To: The Hon. Francois-Philippe Champagne, Minister of Innovation, Science and Industry
From: Marcel Boyer
Date: April 14, 2023
Re: Integrating labour markets into competition policy
The federal government’s consultation paper on the Competition Act asked “whether amendments to the Act could give labour a more central role in competition analyses.”
It is natural for a government to want to increase wages. Workers vote. Capital does not.
But competition policy is about generating economic growth. The true source of economic growth, wealth and wellbeing for all is not low prices/high wages but the right prices/wages. That is, prices and wages that send the right signals of scarcity to workers, consumers, buyers, sellers, and producers. These prices and wages are competitive prices and wages, and so they are bounded or set by competition or by mechanisms that emulate competition.
There are multiple reasons why giving labour a central role in competition is difficult.
The role of technological change and “creative destruction” is a major source of growth and productivity gains. Creative destruction has unavoidable adverse effects on certain jobs that need to be lost for others to be created. Job losses may be as important as job gains to the process of job growth over time. Tampering with this process of creative destruction may backfire and lead to lower job growth.
Wages are holistic, including insurance, pensions, training, compensation growth prospects, and benefits related to location and the stress level.
The very definition of labour markets is difficult to grasp. Given the fluidity of labour competencies (a manager may leave to become a teacher, a teacher may leave to become an adviser, etc.) and worker mobility (a butcher in Montréal may become a butcher in Toronto), this will be difficult to practically implement in competition analysis.
Competition may take some time to materialize, particularly in labour markets.
Here’s an analogy: Once seated, a restaurant-goer may decide to leave after seeing the prices of the different meals. But leaving is costly. The consumer’s decision will often be to choose a reasonably priced meal, but never come back to that restaurant. Eventually, the restaurant will lose its clientele and be forced to shut down. Similarly, leaving a job to take a new one at a higher wage takes some time to materialize. Workers must search for a new job, possibly in a different industry or city. Searching and moving are costly activities. But eventually, a low-wage employer will lose its workforce. Hiring and training new workers as well as adjusting wages are costly activities for the firm. The exercise of market power is tricky and may be profitable in the short-term but costly in the long-term. Market power in static versus dynamic environments are very different realities.

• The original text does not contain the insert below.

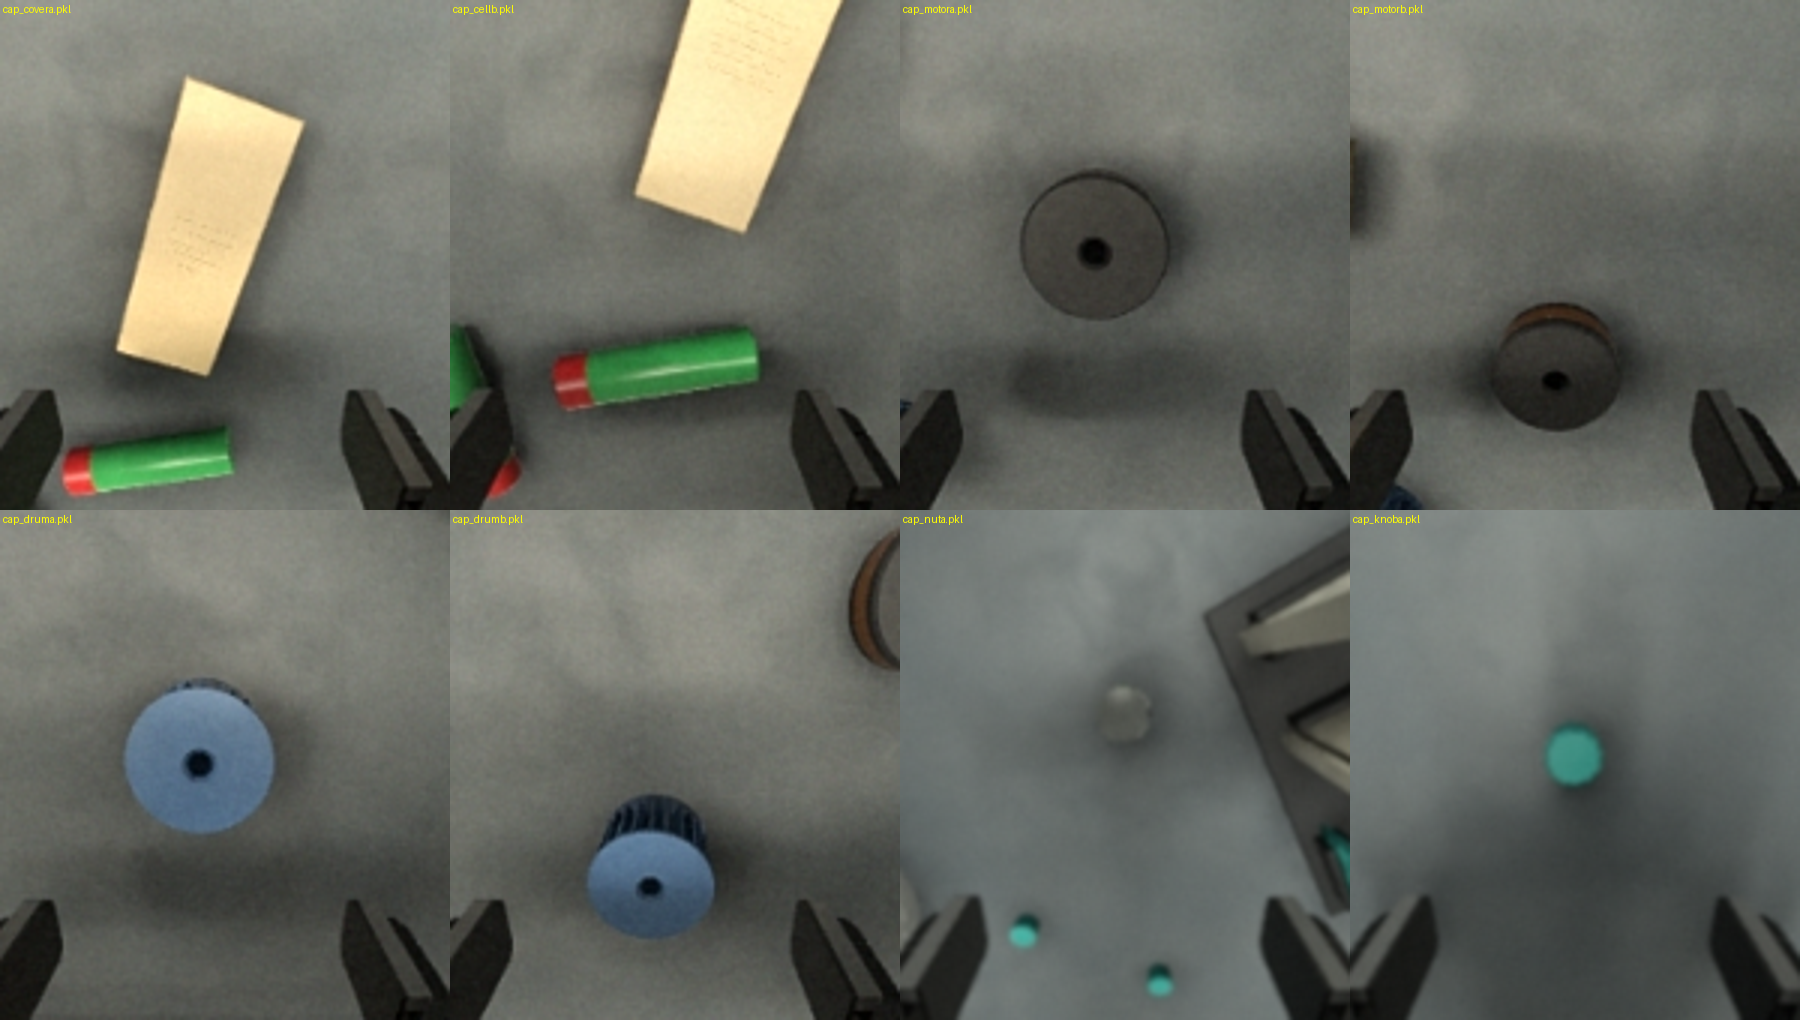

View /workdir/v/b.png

Similarly, in a competitive equilibrium, there is no shortage of workers. If a firm or group of firms have market power on given labour markets (or any input markets), the non-competitive equilibrium wage on those markets will settle at a level lower than the competitive wage. At that non-competitive equilibrium wage, firms would like to hire more workers (they will have a shortage of workers, possibly through unfilled job openings or vacancies), but refrain from hiring to avoid having to increase wages. Being starved for labour is symptomatic of monopsonistic and oligopolistic firms. Subsidizing firms, one way or another, in such contexts would be an anti-competitive policy.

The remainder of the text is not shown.